La navigation entre ces extrêmes n'a pas donné de résultats. Harris n'a pas pu obtenir plus d'adhésion des électeurs sur le plan économique que Biden, même lorsque le taux de chômage est tombé à 4 % et que la bourse a grimpé. De nombreux électeurs, qui peinaient à payer leurs factures, étaient toujours en colère face à l'inflation post-pandémique, et ils l'ont exprimé à l'égard de la vice-présidente sortante. « [Trump est] un symptôme de quelque chose », m'a dit Jon Stewart la semaine dernière. « Un système qui semble ne pas répondre de manière responsable aux besoins d'un grand nombre de ses citoyens. » C'est vrai. Ce qui est illusoire, c'est de penser que Trump peut offrir - ou même se soucier - d'une économie plus équitable.

Un autre pari stratégique à haut enjeu était que Harris devait se positionner vers le centre idéologique pour influencer les indépendants et les républicains modérés. En partie, il s'agissait d'inoculer Harris contre les attaques que Trump avait lancées sur la base de sa candidature à la nomination démocrate de 2019, quand elle avait basculé vers la gauche.
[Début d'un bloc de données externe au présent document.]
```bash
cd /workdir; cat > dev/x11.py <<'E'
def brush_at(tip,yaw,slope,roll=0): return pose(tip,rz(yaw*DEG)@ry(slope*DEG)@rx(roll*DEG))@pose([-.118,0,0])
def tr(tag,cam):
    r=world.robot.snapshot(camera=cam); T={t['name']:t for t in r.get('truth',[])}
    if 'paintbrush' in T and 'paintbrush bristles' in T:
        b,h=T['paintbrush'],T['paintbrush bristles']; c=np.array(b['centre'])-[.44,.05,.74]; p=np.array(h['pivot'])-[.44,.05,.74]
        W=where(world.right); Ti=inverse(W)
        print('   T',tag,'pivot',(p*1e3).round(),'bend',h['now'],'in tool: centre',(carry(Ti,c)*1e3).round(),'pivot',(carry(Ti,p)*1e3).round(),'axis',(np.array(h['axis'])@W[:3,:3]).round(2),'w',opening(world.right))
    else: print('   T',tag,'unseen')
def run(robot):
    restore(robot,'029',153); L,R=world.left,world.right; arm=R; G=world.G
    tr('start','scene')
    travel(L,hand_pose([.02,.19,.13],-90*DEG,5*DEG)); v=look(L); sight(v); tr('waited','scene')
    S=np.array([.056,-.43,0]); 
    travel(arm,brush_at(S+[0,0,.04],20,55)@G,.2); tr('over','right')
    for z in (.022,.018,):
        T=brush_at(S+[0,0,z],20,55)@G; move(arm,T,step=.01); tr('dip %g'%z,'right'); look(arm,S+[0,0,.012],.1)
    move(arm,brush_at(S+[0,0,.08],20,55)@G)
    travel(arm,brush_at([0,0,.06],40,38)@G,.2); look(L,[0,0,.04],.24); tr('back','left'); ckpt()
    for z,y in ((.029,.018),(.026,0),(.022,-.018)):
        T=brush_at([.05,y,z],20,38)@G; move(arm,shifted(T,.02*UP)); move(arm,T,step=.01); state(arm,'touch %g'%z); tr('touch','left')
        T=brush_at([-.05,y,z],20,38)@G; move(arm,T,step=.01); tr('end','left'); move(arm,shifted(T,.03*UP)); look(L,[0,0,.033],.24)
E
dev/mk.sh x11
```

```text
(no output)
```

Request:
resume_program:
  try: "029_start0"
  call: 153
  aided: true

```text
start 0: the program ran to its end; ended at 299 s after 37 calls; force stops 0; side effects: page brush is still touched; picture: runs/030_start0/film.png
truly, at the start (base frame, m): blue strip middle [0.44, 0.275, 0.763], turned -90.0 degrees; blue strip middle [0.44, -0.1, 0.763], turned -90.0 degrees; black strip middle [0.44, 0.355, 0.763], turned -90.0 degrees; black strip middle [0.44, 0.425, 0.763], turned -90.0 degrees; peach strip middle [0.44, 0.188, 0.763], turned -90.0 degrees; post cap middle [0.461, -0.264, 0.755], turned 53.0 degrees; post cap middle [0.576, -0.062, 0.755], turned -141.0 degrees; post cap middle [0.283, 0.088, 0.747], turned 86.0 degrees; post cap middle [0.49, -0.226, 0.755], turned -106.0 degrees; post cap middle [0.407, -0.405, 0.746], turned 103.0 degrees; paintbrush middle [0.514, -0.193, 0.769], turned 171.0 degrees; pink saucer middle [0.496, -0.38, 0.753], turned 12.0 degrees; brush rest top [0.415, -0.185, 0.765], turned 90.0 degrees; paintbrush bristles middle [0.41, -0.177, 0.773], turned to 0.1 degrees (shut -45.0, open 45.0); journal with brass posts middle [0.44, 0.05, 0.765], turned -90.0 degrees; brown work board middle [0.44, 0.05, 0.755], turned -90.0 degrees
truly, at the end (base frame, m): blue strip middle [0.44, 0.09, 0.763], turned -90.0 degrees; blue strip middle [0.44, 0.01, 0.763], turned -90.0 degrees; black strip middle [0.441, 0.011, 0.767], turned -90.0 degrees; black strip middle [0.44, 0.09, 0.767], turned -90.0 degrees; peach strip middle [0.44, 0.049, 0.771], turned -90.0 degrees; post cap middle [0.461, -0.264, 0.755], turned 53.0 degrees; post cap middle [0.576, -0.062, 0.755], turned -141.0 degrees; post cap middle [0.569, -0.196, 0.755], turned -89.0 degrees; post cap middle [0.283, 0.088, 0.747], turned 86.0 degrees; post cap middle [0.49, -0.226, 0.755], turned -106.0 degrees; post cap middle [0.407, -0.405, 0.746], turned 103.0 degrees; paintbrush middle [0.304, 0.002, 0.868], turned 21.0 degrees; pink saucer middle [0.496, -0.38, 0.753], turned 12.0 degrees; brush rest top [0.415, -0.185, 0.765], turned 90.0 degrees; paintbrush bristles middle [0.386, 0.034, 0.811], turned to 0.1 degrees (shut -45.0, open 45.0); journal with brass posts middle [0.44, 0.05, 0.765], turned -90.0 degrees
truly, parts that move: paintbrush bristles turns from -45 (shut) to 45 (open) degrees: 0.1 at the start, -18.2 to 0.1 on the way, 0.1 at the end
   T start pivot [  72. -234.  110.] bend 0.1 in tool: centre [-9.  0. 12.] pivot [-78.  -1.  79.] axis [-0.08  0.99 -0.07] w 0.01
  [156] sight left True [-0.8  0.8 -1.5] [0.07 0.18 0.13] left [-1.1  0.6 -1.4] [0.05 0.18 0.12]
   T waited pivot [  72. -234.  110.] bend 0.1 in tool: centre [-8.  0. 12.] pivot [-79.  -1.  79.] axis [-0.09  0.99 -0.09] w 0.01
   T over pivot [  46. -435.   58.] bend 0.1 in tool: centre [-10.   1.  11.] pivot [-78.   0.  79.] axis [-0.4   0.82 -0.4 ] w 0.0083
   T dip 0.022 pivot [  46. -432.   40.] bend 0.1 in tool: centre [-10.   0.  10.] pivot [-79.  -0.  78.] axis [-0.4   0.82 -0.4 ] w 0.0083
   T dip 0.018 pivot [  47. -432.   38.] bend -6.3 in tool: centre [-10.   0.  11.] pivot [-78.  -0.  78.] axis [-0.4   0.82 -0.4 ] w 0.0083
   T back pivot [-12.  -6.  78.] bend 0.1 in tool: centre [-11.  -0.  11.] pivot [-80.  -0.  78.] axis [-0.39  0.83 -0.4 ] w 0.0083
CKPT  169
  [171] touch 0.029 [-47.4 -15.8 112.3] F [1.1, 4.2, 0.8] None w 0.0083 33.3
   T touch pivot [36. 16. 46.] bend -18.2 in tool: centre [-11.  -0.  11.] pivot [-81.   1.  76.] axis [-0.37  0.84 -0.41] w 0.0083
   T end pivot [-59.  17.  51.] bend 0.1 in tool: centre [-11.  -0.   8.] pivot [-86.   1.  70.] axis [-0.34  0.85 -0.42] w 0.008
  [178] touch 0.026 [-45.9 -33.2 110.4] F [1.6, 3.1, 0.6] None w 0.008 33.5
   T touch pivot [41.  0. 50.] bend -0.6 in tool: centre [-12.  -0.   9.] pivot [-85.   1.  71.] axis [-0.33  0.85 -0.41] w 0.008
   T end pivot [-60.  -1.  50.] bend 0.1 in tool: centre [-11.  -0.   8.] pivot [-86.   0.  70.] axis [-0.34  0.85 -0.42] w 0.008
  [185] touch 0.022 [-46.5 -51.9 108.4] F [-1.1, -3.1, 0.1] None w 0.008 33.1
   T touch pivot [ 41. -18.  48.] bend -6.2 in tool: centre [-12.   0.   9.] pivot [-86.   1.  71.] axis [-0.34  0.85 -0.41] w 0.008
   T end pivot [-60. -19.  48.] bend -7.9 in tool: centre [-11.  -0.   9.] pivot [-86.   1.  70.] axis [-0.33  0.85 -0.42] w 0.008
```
Mais Trump a quand même nui à Harris avec une publicité utilisant un extrait vidéo dans lequel elle avait approuvé la chirurgie d'affirmation de genre pour les détenus, une attaque à laquelle Harris n'a jamais répondu efficacement.
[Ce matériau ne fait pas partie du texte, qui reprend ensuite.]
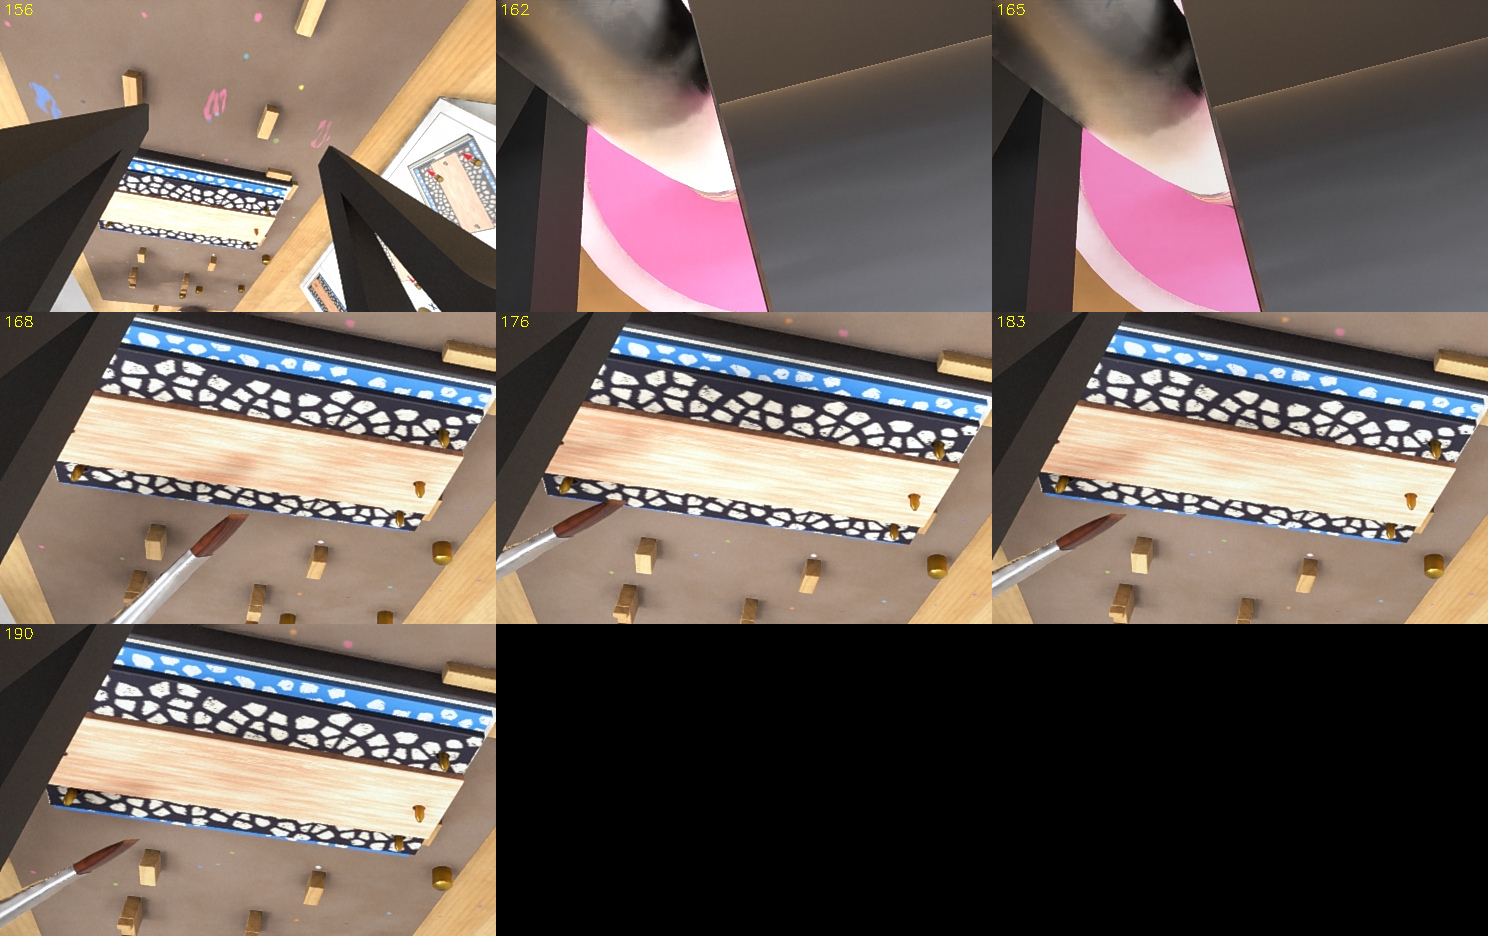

À la place, sa campagne a fortement promu le soutien de l'ancienne congressiste conservatrice Liz Cheney. Non seulement cette alliance n'a pas réussi à séduire suffisamment de modérés des États pivotants, elle a également contribué à aliéner un nombre significatif d'électeurs de base démocrates - où Harris était déjà faible, un autre héritage de son rôle dans l'administration Biden, notamment en ce qui concerne le mécontentement face au soutien américain à l'offensive israélienne à Gaza. Un exemple : Trump, avec l'aide de la candidate du Parti Vert Jill Stein, a battu Harris de six points à Dearborn, au Michigan, où il y a une majorité américaine arabe. comparativement à Biden, elle a également perdu du terrain auprès des jeunes électeurs. Rachel Janfaza, journaliste et consultante spécialisée dans le vote des jeunes, avait signalé une ligne de faille de genre à l'avance. "Si elle gagne, ce sera en grande partie grâce à l'aide de jeunes femmes qui estiment que leurs droits et leurs corps sont en jeu", m'a dit Janfaza. "Il y a un élément de peur associé à cela qui n'est pas présent pour les jeunes hommes." En plus d'attirer des électeurs masculins plus jeunes, Trump a également fait des percées avec les hommes noirs et latinos.
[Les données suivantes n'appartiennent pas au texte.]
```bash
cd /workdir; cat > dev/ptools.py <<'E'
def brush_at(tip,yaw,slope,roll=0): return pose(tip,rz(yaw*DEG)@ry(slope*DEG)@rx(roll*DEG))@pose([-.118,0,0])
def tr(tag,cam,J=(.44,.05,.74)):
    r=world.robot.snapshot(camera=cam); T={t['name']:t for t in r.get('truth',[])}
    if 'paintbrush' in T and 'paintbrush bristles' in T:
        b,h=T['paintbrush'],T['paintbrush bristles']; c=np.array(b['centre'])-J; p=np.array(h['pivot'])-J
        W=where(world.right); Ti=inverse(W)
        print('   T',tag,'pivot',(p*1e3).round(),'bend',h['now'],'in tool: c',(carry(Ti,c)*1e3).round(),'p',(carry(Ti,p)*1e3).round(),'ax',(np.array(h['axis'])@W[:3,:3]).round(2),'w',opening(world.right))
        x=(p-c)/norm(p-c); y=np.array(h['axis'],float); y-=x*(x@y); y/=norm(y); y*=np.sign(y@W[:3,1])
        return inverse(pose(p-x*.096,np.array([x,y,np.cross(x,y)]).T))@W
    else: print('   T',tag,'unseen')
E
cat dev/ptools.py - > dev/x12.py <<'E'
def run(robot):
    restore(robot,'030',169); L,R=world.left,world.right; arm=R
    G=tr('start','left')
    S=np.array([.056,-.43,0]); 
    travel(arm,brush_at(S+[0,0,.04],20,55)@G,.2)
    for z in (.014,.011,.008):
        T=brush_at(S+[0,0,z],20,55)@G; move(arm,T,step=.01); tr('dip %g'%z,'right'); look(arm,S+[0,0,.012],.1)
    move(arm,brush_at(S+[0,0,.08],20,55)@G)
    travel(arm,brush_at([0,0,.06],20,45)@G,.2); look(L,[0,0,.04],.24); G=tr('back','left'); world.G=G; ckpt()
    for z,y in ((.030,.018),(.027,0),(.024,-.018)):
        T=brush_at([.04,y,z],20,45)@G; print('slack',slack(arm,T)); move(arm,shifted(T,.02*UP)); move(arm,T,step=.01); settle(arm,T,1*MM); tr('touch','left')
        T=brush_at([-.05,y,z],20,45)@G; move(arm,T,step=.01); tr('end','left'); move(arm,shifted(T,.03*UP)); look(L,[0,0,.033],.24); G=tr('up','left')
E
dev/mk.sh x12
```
Alors que les tendances douloureuses s'accumulaient le soir des élections, le quartier général de campagne de Harris à Wilmington, dans le Delaware, est resté largement silencieux pendant plusieurs heures. Vers 23 heures mardi, la directrice de campagne Jen O’Malley Dillon a envoyé une note au personnel, qui a rapidement été divulguée, tentant de décrire un chemin étroit restant vers la victoire à travers les États du mur bleu de Pennsylvanie, du Michigan et du Wisconsin. Au lever du soleil mercredi matin, le mur s'était complètement écroulé. Trump, qui a promis de construire un mur très différent, avait encore gagné. Harris et son équipe ont travaillé épuisamment lors d'une course de 107 jours, pour se demander en fin de compte si le prochain président cherchera à les poursuivre.